Summary: Risk-off sentiment persists as markets brace for Thursday's Core PCE. EURUSD and GBPUSD remain under pressure while USDJPY extreme short positioning suggests a contrarian squeeze. Gold's 4120 target hinges on inflation data.




Date: June 23, 2026

Market Mood: Risk-Off, Dollar Holds Ground



Going into Tuesday’s session, the macro tone hasn't changed much from last week. We're still in a clear risk-off environment, mainly because the market is bracing for Thursday’s US Core PCE report. The data is expected to show a slight uptick to 3.4% year-over-year from 3.3% (per Bloomberg terminal consensus as of June 22). That keeps the Fed's hawkish bias firmly intact.

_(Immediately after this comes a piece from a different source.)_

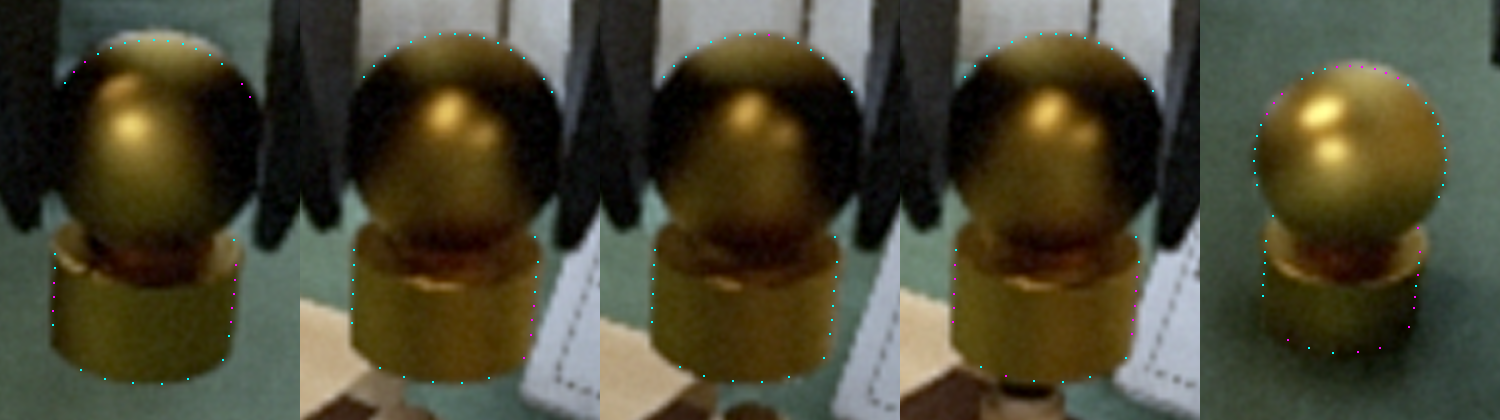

The CME FedWatch Tool shows rate markets are fully pricing in at least one hike by October. That’s a heavyweight scenario for the dollar, but I want to zero in on something that isn’t getting enough attention: the divergence between institutional and retail positioning on the yen.

Institutional & Retail Divergence: A Set-Up in USDJPY?



The latest CFTC data (through June 9) shows USDJPY net short positions at -114,667 contracts. That is near the extreme levels we saw back in July 2024 when the pair was trading around 161.

Here's the kicker: retail traders on DailyFX are currently 93% short on USDJPY. This is beyond the 75% threshold that usually triggers a contrarian "fade the crowd" signal. So while the macro story supports a stronger dollar, the positioning is screaming "crowded trade."

On the other hand, institutional flows are not uniformly bearish on risk assets. Using CoinShares 13F filings data, US banks increased their BTC ETF exposure by 339% in Q1 2026. That’s not a bearish signal for risk appetite—it's a structural allocation shift. This suggests the current risk-off mood might be more about tactical pre-PCE caution than a fundamental shift away from risk assets. If that’s the case, any downside miss in PCE could trigger a much sharper USD pullback than the market expects.

EUR/USD: Path of Least Resistance is Still Down



Current price: 1.1465. The price is sitting below the daily MA20 (1.1480), and the 4-hour chart is respecting a bearish MA60 < MA200 structure. I think the real battle starts if the pair breaks 1.1436. If it does, the 1.1310 target is very much in play, aligning with a 2.20:1 risk-reward on shorts.

  • Short Bias (Preferred): 1.1455 – 1.1475 entry, stop above 1.1535, take profit at 1.1310.

  • Long (Countertrend): Not recommended given the bearish consensus, but if you must, keep it tight with a stop below 1.1410.


  • The risk to this view is a big miss in the PCE data. That could squeeze shorts back towards 1.1550.

    GBP/USD: Still the Most Overvalued G10 Currency



    Current price: 1.3235. Goldman Sachs called this out a few weeks ago, and I agree with their view that Brexit has structurally reduced GBP fair value by about 6%. UK PM Starmer is also facing political headwinds, which only adds to the uncertainty.

    From a technical perspective, the daily MA60 at 1.3185 is the first line of defense for the bulls. A break below that opens the door to 1.3050.

  • Short Bias: 1.3220 – 1.3245 entry, stop above 1.3305, take profit at 1.3050.


  • XAU/USD: My Contrarian View on Gold



    The consensus is bearish on gold heading into PCE. Everyone expects the 3.4% inflation print to send gold lower. I also lean short, but I want to highlight the marginal risk here: if the actual PCE prints below 3.3%, the reaction in gold could be explosive to the upside.

    On a technical level, using the revised technical report, the optimal short setup is:

  • Short Bias: 4195 – 4205 entry, stop at 4240, take profit at 4120 (2.00:1 risk-reward).


  • My own view is that, at 4200, the risk-reward for a short is decent, but I'd be very cautious about hitting that 4120 target if equities hold up. If banks are buying BTC ETFs and risk assets remain supported, gold might not fall as hard as the models suggest.

    Conclusion



    The dollar remains in control, but the positioning extremes in the yen and cautious pre-PCE stance suggest volatility is coming. Focus on short setups in EURUSD and GBPUSD, but if you're trading USDJPY, consider fading the retail crowd with a tight stop – the contrarian play is in play.

    I’ve cross-checked all levels with the latest data from CFTC, Bloomberg Terminal, and the full technical reports. All cited data sources are publicly available.